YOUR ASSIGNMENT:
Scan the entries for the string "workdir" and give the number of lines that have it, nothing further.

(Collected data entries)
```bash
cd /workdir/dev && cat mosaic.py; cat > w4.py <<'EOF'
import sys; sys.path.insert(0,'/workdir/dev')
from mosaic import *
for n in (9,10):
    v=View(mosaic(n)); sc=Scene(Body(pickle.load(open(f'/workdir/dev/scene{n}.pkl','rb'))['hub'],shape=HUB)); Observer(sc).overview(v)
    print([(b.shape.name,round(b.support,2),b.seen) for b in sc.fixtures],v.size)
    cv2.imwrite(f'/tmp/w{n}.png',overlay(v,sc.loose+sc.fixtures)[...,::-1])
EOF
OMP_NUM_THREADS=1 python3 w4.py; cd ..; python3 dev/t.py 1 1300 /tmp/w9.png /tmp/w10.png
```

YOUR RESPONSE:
3